The number and design of busbars (BB) in photovoltaic (PV) panels significantly affect their performance, efficiency, durability, and overall cost. Busbars are thin metal strips or wires that collect and conduct electricity from the photovoltaic cells to an external circuit. In recent years, PV panel manufacturers have been increasing the number of busbars to enhance panel performance.
1. Efficiency and Power Output:
- Higher Busbar Count (e.g., 9BB, 12BB, 16BB, 18BB):
- Increased Efficiency: More busbars mean the distance the current has to travel within the cell is reduced, which lowers the series resistance. This can enhance the cell’s efficiency by reducing resistive power losses.
- Better Current Collection: More busbars improve the current collection efficiency since the electric current has more pathways to reach the external circuit, resulting in better overall panel performance.
- Reduction of Power Losses: Higher busbar counts reduce electrical resistance and thus lower power losses within the panel. This can slightly increase the power output, especially under conditions where high current is involved.
- Lower Busbar Count (e.g., 2BB, 3BB, 4BB):
- Lower Efficiency: With fewer busbars, the current has to travel further across the cell, which increases resistance and power loss.
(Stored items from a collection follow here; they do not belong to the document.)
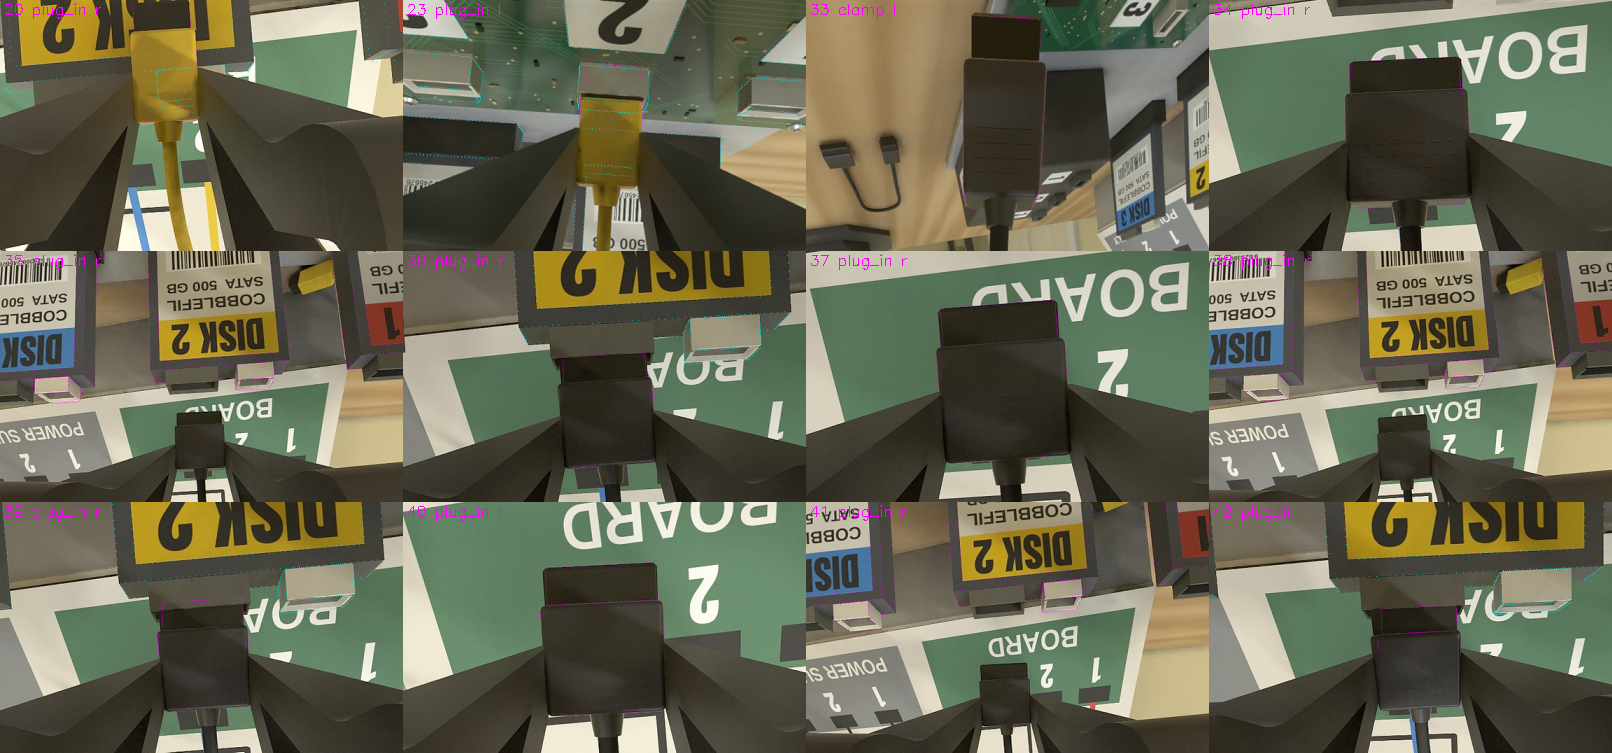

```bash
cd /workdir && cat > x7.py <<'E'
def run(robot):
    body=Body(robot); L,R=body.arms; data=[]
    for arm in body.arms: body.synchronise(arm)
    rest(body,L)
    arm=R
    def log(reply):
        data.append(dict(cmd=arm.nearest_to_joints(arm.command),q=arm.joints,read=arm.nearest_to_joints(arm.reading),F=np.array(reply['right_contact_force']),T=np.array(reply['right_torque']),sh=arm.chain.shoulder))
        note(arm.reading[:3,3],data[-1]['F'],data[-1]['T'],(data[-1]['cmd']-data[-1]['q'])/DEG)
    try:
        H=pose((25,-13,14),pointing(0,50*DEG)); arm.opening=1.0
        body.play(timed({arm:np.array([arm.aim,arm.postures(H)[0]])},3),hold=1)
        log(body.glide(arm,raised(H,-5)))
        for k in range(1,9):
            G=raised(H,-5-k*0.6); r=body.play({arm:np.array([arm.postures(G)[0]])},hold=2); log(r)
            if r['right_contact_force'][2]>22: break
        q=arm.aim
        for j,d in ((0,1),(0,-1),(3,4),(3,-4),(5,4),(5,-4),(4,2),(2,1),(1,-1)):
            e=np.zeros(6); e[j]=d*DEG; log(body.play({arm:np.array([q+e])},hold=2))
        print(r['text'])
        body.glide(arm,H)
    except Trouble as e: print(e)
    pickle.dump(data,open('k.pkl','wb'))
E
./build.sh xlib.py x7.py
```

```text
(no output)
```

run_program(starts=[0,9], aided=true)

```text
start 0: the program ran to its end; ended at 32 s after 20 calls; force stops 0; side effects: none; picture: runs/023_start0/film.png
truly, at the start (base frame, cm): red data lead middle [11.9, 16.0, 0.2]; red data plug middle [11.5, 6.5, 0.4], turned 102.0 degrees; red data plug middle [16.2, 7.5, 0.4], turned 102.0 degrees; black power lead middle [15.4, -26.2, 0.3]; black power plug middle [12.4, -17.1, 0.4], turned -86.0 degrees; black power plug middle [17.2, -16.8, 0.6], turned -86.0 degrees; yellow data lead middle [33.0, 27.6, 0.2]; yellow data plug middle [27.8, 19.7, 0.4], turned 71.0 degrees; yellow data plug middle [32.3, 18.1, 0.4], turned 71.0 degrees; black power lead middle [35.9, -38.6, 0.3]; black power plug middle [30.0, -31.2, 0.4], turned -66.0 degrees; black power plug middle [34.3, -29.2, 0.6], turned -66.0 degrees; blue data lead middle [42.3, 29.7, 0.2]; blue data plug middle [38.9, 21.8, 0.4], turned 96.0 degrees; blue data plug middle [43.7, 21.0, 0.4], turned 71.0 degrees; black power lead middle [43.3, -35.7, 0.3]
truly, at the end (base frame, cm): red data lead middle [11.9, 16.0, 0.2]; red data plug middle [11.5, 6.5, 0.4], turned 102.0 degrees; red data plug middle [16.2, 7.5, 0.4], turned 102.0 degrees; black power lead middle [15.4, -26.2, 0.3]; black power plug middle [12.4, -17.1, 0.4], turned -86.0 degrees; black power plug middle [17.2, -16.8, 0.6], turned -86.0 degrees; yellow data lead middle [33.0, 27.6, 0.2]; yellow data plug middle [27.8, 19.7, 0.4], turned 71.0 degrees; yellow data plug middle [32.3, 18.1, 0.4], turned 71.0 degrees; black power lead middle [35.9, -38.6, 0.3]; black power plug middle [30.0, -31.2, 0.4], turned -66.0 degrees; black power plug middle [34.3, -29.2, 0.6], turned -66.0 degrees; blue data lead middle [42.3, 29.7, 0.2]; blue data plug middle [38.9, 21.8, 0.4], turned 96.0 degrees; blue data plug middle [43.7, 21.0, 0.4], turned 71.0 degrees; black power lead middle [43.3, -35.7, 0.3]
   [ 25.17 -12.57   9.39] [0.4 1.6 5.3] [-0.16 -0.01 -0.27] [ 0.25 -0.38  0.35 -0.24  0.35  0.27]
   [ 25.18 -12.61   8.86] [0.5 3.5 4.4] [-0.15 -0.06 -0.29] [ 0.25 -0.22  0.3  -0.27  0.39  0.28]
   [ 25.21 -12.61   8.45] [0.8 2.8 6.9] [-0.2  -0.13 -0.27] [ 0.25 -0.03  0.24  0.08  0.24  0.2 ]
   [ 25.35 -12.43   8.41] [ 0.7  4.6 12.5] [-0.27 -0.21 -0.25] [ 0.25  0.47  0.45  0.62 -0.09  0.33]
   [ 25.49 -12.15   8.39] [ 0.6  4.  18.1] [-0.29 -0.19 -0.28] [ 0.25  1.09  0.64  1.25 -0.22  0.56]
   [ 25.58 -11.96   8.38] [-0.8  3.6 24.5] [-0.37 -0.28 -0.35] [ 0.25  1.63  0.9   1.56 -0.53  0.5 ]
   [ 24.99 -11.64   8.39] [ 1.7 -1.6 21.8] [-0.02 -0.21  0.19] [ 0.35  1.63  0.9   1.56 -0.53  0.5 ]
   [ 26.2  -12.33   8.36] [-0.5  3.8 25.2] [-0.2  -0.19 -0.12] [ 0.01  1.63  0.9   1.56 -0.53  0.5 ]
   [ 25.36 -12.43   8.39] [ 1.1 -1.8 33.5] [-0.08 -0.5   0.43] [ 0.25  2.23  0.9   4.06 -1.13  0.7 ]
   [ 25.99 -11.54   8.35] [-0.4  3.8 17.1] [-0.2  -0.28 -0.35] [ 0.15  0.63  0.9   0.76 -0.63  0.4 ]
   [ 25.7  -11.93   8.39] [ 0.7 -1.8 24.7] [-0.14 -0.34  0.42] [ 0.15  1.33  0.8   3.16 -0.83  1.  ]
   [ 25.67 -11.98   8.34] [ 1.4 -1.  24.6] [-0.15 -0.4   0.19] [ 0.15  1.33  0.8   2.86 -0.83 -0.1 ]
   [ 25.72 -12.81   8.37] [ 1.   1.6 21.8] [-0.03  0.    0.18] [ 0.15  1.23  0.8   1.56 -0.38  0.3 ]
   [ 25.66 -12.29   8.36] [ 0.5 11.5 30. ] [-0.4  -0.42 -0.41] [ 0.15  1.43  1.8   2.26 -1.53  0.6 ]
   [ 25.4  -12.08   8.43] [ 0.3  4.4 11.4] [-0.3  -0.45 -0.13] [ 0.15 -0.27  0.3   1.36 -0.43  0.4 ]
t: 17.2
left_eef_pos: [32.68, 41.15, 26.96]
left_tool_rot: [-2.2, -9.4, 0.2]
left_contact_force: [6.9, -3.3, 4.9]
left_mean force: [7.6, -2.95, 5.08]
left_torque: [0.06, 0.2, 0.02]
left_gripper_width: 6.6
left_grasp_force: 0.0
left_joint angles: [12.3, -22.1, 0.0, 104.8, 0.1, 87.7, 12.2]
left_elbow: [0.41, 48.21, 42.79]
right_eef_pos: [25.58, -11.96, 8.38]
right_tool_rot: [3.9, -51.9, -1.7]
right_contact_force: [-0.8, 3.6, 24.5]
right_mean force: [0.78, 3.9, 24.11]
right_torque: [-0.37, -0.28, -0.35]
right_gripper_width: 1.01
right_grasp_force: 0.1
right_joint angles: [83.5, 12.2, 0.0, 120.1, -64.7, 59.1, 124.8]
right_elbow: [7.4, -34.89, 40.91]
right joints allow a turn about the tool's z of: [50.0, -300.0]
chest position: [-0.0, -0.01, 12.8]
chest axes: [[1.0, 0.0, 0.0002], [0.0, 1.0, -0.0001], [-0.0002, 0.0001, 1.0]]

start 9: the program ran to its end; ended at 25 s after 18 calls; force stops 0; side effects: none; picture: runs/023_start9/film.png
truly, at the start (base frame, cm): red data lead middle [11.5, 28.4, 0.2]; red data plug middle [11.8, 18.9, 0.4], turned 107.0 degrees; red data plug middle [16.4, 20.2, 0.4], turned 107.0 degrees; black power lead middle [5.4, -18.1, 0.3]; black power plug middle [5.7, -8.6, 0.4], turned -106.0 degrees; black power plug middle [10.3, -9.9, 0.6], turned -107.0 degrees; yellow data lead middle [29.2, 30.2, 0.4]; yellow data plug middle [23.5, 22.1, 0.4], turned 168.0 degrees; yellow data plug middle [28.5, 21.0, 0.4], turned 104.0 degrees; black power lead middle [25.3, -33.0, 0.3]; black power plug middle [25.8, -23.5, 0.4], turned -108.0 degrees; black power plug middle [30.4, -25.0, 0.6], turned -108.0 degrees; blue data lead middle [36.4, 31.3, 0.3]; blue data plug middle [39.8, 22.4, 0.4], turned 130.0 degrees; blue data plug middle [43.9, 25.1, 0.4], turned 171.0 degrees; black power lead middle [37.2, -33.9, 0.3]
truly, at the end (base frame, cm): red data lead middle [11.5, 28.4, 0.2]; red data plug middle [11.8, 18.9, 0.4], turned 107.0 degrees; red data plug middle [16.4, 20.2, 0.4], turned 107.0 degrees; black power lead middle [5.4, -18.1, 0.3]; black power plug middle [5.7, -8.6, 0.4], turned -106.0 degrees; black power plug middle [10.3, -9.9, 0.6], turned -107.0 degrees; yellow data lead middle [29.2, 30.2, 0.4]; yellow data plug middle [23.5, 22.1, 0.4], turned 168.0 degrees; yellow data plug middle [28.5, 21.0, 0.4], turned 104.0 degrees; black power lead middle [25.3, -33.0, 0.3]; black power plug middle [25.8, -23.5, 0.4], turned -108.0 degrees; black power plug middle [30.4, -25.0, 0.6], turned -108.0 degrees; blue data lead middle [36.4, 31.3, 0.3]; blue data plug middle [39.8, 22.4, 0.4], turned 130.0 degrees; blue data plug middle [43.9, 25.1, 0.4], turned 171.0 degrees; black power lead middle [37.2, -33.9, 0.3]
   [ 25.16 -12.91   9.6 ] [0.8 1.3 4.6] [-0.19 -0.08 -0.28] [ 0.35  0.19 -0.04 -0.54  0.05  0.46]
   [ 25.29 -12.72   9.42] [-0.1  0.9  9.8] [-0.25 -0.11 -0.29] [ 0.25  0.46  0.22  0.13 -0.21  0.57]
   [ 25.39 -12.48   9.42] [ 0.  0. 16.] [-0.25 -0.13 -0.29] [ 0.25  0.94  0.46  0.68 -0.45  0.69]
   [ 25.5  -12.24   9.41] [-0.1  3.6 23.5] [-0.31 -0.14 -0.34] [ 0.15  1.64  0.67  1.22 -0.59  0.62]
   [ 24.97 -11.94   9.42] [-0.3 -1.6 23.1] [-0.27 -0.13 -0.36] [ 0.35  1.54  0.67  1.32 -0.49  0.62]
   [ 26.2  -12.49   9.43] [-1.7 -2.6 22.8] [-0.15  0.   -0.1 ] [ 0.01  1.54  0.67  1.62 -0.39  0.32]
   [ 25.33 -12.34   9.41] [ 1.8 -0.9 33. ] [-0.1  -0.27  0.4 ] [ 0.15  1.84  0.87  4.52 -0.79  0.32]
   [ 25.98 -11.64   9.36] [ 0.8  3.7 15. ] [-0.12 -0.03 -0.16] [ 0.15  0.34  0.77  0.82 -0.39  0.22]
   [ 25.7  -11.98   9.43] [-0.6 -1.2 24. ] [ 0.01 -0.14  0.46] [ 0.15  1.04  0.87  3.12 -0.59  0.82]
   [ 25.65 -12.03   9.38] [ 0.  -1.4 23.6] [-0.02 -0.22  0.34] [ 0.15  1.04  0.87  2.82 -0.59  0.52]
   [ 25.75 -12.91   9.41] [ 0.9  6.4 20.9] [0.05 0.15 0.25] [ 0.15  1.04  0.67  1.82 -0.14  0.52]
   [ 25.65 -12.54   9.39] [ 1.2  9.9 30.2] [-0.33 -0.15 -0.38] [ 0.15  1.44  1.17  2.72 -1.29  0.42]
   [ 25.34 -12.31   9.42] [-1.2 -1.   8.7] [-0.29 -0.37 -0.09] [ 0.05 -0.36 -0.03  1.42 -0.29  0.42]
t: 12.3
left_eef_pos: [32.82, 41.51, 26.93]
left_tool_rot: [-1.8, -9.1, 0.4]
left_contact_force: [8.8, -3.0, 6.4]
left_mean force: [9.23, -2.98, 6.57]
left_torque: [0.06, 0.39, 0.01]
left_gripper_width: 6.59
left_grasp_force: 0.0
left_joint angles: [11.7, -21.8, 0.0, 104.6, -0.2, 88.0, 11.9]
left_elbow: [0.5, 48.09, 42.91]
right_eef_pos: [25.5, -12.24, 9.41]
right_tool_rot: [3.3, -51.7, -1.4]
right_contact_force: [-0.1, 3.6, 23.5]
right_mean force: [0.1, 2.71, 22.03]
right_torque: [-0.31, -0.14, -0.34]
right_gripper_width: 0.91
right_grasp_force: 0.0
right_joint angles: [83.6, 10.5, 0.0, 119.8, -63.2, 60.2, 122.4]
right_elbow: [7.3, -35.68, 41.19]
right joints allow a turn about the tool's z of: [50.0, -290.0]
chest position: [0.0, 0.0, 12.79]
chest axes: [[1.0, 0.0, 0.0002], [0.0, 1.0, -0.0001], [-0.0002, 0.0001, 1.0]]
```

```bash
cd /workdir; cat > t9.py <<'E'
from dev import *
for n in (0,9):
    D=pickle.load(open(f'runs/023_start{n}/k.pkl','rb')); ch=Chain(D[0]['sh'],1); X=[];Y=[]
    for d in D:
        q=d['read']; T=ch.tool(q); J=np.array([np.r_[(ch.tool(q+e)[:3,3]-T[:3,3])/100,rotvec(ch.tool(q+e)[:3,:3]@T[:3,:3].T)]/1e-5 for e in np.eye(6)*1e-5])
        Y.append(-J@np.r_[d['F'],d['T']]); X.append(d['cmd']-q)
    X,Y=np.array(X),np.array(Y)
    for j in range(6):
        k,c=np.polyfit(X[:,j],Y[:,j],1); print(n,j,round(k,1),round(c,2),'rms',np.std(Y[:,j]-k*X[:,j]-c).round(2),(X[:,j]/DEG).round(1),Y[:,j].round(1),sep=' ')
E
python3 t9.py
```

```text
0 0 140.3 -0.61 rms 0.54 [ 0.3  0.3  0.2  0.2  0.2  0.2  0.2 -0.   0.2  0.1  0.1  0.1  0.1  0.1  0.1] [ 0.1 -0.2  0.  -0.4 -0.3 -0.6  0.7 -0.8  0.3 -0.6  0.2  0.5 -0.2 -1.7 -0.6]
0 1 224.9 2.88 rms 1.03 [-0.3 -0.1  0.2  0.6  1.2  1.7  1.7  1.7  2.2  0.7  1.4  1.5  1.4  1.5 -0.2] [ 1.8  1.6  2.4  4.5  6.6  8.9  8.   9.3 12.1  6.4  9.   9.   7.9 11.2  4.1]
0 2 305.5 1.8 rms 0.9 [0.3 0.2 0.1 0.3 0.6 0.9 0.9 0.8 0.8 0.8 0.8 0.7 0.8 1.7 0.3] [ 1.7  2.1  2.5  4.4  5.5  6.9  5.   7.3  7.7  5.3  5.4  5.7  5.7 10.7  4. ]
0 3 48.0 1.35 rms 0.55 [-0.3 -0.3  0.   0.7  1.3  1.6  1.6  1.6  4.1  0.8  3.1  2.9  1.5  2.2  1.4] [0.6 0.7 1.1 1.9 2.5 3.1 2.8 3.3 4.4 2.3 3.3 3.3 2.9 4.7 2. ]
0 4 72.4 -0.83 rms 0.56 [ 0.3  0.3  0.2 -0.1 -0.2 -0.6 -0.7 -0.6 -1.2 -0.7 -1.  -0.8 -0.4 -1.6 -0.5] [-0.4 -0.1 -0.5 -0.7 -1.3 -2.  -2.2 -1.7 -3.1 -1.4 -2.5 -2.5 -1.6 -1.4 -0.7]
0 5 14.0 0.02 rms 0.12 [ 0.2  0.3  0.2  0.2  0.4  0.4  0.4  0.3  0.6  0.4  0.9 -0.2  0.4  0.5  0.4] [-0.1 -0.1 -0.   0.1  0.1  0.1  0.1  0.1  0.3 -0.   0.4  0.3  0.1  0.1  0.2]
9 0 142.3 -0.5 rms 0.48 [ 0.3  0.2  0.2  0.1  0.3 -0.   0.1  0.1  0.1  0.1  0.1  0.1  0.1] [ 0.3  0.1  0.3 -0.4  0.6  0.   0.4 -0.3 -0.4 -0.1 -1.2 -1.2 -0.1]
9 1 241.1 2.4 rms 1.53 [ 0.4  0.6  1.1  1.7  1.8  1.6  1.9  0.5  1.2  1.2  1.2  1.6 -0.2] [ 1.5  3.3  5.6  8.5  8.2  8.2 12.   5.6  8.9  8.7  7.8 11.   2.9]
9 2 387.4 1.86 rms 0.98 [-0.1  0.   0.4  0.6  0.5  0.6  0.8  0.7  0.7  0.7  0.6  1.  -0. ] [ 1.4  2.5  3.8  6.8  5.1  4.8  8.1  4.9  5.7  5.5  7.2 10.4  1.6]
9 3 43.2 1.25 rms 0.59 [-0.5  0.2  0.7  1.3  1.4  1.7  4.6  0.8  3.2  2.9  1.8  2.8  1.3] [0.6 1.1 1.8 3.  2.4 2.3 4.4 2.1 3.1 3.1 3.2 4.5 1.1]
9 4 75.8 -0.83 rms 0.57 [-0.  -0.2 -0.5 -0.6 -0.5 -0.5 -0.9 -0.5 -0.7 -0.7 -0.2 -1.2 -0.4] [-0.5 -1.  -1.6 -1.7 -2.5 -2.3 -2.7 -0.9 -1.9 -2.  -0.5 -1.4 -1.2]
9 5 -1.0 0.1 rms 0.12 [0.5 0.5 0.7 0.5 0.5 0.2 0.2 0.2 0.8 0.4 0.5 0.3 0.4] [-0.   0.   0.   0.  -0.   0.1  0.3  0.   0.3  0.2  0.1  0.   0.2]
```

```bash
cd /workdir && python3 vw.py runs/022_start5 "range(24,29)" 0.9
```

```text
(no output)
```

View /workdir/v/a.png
This can reduce overall panel efficiency, especially in larger cells where the current has a greater distance to travel.
- Less Effective Current Collection: Fewer busbars provide fewer pathways for current collection, leading to slightly higher internal resistance and marginally lower power output.
2. Shading and Microcrack Resistance:
- Higher Busbar Count:
- Better Shading Tolerance: When part of a cell is shaded, it can block or reduce the output of the affected area. More busbars help distribute the electric current more evenly across the panel, making it less susceptible to shading losses. Even if one part of the cell is shaded, the remaining busbars can still effectively collect the current.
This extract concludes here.